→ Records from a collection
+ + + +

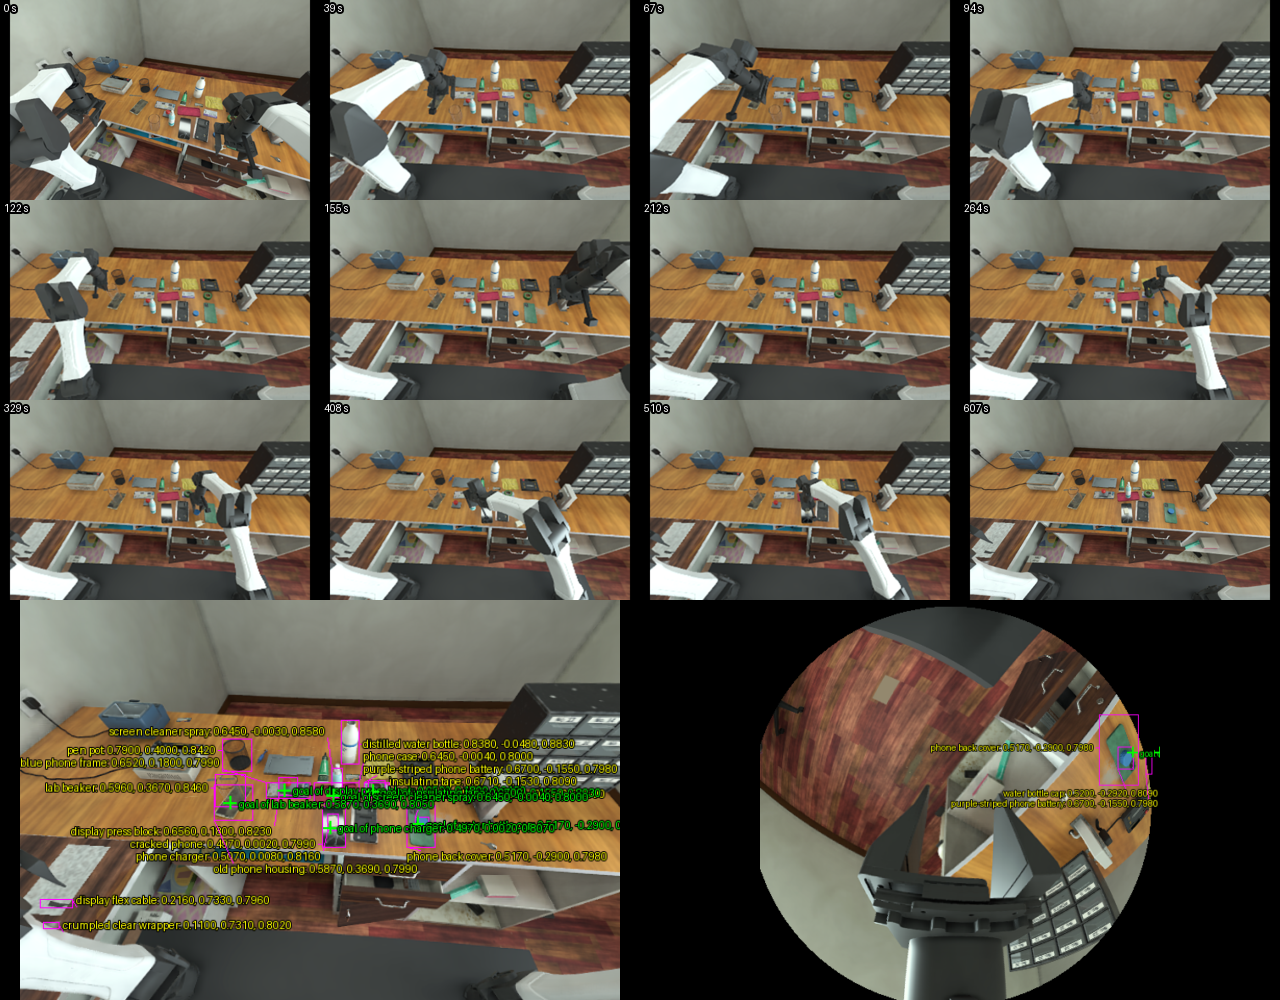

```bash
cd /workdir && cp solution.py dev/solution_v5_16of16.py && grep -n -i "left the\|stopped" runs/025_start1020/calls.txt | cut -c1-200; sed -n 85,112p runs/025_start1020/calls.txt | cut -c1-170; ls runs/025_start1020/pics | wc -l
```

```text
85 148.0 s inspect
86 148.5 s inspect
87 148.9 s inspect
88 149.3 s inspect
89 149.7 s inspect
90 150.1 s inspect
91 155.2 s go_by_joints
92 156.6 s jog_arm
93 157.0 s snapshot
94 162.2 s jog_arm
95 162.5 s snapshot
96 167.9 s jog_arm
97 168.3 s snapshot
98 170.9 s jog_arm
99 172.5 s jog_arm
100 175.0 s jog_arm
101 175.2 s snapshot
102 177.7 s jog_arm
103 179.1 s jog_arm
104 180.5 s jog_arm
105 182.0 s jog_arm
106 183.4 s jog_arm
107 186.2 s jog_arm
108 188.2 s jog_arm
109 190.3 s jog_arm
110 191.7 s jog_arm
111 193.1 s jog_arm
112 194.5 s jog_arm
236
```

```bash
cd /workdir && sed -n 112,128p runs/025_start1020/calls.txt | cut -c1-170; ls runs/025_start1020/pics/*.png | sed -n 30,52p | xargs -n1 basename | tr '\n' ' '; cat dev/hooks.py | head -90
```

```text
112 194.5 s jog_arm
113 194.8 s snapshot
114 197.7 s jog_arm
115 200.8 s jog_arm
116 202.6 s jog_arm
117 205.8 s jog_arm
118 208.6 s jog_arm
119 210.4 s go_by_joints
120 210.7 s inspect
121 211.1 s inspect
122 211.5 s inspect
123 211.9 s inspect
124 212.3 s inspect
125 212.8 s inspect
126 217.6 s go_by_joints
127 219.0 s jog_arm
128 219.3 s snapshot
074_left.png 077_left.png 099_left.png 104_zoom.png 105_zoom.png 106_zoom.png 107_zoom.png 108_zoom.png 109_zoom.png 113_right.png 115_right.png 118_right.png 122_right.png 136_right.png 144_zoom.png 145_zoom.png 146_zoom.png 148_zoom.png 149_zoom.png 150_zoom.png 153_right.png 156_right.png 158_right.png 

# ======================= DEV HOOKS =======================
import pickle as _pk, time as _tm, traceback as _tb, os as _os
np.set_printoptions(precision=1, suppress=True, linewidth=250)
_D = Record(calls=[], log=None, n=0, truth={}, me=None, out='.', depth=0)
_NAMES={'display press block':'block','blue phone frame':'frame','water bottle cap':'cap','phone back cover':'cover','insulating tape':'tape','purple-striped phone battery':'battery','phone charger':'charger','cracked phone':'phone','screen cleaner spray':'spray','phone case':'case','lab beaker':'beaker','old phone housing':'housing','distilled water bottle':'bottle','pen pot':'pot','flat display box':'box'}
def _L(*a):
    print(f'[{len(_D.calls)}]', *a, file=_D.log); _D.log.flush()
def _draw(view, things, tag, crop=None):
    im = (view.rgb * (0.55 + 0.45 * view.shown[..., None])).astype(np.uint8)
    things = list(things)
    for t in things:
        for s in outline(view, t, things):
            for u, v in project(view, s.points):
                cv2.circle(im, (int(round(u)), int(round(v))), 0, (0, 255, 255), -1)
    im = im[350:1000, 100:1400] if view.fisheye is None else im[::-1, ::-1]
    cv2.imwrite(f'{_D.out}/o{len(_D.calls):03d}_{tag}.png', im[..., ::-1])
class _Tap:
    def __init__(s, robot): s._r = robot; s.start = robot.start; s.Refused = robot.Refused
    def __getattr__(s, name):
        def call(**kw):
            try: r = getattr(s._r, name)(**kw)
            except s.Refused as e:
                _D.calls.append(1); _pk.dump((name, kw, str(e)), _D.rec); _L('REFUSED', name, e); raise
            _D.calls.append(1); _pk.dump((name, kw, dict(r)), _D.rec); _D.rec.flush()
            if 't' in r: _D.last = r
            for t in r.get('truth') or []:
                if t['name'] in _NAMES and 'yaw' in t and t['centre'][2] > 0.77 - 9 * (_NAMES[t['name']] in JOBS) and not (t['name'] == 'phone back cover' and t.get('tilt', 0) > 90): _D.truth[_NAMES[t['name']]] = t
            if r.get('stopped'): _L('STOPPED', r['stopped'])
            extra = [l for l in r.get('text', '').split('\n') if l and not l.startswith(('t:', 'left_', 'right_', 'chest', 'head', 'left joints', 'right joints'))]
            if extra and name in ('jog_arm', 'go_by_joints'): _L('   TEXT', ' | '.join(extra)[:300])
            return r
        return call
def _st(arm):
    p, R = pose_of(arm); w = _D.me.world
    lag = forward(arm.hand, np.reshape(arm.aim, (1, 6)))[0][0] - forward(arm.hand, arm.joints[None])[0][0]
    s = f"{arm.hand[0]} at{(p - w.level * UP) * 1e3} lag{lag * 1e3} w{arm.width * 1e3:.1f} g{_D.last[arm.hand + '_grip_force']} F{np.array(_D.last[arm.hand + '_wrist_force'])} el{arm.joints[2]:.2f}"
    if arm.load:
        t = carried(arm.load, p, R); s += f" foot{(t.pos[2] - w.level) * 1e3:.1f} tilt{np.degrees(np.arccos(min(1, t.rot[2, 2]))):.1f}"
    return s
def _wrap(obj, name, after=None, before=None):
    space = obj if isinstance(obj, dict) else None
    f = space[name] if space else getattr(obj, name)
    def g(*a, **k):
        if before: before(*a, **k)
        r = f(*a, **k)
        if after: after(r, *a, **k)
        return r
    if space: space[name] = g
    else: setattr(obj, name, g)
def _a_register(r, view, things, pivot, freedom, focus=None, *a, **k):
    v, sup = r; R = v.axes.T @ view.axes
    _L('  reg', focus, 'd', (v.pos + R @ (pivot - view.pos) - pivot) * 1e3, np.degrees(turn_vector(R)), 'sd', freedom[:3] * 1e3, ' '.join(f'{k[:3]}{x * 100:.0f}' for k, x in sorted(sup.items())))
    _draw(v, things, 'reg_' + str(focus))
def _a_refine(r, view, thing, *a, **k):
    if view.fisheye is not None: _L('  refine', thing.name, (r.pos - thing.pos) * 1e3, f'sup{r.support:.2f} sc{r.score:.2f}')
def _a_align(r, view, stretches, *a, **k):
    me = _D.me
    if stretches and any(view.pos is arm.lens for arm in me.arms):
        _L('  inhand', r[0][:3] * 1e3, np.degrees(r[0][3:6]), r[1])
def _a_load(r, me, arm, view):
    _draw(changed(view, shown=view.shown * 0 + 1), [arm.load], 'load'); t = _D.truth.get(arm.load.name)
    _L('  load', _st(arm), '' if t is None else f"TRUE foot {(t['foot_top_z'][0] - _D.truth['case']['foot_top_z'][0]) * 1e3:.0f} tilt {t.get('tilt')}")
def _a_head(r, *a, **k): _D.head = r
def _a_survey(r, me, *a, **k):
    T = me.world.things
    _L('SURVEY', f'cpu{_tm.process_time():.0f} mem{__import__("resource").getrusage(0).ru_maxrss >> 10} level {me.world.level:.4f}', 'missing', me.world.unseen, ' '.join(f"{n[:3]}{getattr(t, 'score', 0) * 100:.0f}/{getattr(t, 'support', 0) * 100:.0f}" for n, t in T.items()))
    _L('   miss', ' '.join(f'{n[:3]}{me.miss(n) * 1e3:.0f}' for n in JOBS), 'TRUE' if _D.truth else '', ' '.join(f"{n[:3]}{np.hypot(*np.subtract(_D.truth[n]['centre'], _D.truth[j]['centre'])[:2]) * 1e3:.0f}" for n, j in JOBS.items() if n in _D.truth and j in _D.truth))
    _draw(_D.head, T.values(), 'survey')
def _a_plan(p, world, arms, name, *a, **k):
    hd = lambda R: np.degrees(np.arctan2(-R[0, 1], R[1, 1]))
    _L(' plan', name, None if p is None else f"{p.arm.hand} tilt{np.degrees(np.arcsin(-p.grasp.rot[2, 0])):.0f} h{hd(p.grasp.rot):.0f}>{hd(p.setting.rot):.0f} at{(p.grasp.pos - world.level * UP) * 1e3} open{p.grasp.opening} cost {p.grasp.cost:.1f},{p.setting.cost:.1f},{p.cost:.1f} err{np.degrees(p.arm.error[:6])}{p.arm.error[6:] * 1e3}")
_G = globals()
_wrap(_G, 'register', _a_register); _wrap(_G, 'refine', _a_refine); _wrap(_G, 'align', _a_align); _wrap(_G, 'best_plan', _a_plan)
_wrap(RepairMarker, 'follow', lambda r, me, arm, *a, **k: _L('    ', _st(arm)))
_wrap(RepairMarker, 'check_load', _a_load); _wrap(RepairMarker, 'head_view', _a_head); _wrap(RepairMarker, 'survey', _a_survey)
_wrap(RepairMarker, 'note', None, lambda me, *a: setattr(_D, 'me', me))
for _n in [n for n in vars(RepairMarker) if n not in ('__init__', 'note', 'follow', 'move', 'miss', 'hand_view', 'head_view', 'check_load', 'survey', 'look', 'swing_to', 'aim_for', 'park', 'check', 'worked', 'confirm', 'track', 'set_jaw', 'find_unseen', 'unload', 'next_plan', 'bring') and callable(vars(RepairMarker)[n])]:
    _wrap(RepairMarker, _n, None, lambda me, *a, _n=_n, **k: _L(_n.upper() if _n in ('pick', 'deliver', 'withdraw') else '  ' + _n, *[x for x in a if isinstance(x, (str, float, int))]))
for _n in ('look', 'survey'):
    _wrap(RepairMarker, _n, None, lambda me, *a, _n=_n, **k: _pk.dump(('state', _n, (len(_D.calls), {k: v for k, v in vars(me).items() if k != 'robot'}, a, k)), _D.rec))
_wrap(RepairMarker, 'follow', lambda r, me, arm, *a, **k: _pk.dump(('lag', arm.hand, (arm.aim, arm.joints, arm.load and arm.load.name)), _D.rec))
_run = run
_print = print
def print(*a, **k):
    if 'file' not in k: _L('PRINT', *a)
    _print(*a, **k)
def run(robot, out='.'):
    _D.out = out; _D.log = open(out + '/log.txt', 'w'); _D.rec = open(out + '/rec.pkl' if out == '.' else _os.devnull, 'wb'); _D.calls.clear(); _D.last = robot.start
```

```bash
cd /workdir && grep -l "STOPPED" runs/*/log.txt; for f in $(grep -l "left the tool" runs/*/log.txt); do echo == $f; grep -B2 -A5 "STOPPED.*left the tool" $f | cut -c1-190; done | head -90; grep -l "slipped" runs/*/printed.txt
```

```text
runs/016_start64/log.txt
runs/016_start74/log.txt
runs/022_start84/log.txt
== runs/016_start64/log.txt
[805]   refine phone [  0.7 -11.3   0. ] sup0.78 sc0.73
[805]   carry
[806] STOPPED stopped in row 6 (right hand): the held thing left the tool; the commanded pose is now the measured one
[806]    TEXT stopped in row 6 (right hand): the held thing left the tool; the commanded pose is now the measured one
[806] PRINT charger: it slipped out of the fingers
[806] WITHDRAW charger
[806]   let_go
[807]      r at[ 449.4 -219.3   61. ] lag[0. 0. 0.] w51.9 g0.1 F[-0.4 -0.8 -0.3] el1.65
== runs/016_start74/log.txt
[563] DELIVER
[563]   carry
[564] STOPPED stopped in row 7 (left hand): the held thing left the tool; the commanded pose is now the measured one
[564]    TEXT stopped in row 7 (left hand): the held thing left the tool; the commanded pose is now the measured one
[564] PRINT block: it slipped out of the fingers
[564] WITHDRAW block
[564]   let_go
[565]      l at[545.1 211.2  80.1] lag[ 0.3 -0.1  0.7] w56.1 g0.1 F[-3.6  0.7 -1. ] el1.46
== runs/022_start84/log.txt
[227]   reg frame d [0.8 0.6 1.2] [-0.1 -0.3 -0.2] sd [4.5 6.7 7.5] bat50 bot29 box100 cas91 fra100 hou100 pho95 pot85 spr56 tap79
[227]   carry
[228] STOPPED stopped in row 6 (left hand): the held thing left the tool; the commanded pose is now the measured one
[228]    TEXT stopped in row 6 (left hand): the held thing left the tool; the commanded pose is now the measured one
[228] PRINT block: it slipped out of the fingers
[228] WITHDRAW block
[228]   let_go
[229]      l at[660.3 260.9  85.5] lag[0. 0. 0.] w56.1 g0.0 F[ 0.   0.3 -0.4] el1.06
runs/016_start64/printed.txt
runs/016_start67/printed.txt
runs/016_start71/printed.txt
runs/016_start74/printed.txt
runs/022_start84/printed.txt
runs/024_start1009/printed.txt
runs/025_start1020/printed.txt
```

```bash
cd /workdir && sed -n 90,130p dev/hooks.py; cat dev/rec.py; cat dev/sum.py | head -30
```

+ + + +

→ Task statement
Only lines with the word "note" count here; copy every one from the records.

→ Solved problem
_wrap(RepairMarker, 'note', None, lambda me, *a: setattr(_D, 'me', me))
for _n in [n for n in vars(RepairMarker) if n not in ('__init__', 'note', 'follow', 'move', 'miss', 'hand_view', 'head_view', 'check_load', 'survey', 'look', 'swing_to', 'aim_for', 'park', 'check', 'worked', 'confirm', 'track', 'set_jaw', 'find_unseen', 'unload', 'next_plan', 'bring') and callable(vars(RepairMarker)[n])]:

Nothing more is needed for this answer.